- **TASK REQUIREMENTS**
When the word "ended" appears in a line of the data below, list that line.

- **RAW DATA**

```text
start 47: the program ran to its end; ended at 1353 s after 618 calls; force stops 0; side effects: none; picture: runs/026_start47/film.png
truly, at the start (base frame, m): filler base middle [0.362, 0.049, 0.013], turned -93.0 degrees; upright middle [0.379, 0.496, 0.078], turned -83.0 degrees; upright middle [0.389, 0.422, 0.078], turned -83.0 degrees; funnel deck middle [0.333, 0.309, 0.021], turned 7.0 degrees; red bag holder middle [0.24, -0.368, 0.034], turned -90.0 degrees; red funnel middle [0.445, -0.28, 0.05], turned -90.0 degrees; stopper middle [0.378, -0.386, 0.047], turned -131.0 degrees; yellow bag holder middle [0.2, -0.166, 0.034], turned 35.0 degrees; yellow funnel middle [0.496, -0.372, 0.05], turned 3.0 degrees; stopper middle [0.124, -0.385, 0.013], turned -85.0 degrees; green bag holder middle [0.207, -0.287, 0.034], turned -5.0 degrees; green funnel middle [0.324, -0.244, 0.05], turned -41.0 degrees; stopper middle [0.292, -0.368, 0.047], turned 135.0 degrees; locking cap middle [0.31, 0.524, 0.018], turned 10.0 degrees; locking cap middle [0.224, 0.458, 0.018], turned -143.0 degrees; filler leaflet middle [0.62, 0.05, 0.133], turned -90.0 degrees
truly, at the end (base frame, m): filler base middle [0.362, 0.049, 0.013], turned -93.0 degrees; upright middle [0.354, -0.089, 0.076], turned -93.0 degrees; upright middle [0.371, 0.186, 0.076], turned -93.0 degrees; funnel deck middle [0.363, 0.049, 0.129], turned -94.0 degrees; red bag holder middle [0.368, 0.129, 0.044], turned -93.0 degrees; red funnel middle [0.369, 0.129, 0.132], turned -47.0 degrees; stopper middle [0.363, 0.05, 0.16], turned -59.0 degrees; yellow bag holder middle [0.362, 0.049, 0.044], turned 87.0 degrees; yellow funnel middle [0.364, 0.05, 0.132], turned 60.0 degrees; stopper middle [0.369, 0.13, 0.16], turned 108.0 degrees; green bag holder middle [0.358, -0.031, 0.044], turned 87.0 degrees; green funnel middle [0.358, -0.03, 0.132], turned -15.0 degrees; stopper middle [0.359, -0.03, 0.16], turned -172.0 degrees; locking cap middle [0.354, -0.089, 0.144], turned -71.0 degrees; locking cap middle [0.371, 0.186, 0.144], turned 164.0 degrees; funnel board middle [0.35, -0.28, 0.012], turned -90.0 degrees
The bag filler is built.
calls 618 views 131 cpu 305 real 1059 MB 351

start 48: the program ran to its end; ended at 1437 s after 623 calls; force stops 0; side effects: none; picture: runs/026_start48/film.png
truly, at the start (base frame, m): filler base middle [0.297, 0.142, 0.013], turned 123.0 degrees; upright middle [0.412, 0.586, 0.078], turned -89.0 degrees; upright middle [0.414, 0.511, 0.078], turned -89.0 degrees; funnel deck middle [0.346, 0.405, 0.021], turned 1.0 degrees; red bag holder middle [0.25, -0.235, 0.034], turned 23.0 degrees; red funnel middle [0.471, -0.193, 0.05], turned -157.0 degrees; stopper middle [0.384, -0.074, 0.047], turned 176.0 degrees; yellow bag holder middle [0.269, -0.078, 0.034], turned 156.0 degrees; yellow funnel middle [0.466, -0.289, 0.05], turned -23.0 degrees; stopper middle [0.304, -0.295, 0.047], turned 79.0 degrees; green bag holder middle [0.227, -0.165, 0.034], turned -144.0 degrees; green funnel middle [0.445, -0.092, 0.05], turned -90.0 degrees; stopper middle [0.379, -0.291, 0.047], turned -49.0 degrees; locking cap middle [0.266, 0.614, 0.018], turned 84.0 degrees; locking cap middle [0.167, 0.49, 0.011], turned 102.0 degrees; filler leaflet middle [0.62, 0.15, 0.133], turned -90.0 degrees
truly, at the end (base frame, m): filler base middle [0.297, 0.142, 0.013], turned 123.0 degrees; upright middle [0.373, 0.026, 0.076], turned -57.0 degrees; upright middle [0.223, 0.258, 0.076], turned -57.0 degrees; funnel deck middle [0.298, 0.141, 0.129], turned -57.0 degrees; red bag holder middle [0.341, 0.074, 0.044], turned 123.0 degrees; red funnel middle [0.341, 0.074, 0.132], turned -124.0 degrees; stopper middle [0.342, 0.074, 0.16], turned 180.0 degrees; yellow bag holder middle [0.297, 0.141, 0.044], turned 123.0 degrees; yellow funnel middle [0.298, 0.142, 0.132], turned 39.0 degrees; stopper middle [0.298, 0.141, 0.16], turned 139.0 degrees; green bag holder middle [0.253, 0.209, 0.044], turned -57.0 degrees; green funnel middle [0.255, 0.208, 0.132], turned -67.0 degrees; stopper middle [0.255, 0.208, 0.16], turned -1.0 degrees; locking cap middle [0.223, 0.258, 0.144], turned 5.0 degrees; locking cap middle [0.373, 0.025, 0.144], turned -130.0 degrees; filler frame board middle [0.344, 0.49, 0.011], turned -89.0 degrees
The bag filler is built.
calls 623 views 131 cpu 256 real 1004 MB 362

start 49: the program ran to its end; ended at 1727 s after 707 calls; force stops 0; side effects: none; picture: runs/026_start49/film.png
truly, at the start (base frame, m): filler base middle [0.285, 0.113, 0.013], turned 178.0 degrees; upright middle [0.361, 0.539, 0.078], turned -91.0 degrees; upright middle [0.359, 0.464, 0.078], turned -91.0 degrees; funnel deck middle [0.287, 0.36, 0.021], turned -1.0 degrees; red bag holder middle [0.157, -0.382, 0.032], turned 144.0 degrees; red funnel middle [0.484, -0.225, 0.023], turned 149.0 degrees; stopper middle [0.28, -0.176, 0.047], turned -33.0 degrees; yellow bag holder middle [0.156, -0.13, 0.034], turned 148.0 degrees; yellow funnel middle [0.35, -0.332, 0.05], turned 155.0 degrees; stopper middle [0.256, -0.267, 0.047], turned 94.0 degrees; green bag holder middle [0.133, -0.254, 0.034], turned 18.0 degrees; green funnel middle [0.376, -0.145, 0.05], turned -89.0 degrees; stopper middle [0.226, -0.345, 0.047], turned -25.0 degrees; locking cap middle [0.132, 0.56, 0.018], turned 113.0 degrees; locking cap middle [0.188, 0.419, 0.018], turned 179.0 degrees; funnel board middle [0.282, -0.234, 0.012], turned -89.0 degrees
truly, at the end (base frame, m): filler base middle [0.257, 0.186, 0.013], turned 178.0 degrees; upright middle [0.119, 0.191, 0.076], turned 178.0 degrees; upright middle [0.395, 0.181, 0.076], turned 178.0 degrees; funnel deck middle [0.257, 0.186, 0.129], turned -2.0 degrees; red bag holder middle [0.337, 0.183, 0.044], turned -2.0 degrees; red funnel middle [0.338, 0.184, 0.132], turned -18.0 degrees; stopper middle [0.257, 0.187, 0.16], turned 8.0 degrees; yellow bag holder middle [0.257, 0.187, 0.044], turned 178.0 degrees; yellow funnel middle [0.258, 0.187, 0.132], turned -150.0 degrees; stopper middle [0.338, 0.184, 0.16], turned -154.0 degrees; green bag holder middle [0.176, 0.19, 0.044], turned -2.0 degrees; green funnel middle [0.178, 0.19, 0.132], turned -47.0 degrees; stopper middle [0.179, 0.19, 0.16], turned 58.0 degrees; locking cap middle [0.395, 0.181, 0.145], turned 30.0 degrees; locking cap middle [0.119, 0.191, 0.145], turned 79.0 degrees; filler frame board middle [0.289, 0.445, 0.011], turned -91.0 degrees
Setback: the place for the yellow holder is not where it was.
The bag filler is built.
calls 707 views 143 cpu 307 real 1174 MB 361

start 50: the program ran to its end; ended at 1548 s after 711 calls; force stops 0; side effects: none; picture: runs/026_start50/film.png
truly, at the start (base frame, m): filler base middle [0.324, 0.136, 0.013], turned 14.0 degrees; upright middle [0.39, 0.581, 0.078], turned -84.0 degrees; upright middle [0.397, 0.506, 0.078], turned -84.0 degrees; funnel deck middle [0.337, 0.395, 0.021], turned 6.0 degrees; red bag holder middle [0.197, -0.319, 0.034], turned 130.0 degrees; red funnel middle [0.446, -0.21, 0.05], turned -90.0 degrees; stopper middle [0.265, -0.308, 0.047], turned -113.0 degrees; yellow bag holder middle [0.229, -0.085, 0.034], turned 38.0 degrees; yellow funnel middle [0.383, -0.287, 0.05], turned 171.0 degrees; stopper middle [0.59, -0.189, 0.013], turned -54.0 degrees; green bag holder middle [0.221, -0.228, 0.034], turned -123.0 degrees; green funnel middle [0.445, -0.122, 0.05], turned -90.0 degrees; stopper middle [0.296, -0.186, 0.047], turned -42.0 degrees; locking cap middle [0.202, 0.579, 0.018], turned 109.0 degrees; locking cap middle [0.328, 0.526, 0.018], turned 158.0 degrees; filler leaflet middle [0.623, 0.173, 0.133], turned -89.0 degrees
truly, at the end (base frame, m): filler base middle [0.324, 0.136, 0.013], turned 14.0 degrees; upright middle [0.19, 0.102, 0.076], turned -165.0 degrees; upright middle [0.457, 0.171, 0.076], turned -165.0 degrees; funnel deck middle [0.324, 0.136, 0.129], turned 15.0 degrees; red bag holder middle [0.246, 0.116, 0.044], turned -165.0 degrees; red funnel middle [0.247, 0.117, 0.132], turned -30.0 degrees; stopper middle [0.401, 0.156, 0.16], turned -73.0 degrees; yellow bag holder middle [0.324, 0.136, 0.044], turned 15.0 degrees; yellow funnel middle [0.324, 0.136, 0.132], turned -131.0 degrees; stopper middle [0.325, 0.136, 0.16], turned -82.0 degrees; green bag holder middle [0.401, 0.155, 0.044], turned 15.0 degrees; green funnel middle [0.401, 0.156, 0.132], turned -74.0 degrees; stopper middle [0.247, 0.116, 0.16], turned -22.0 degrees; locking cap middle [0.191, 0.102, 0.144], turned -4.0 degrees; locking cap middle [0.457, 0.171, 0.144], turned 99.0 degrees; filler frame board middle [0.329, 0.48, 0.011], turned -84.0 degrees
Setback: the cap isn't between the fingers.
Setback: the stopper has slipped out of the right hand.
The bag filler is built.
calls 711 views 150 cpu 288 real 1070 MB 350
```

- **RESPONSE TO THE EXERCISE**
start 47: the program ran to its end; ended at 1353 s after 618 calls; force stops 0; side effects: none; picture: runs/026_start47/film.png
start 48: the program ran to its end; ended at 1437 s after 623 calls; force stops 0; side effects: none; picture: runs/026_start48/film.png
start 49: the program ran to its end; ended at 1727 s after 707 calls; force stops 0; side effects: none; picture: runs/026_start49/film.png
start 50: the program ran to its end; ended at 1548 s after 711 calls; force stops 0; side effects: none; picture: runs/026_start50/film.png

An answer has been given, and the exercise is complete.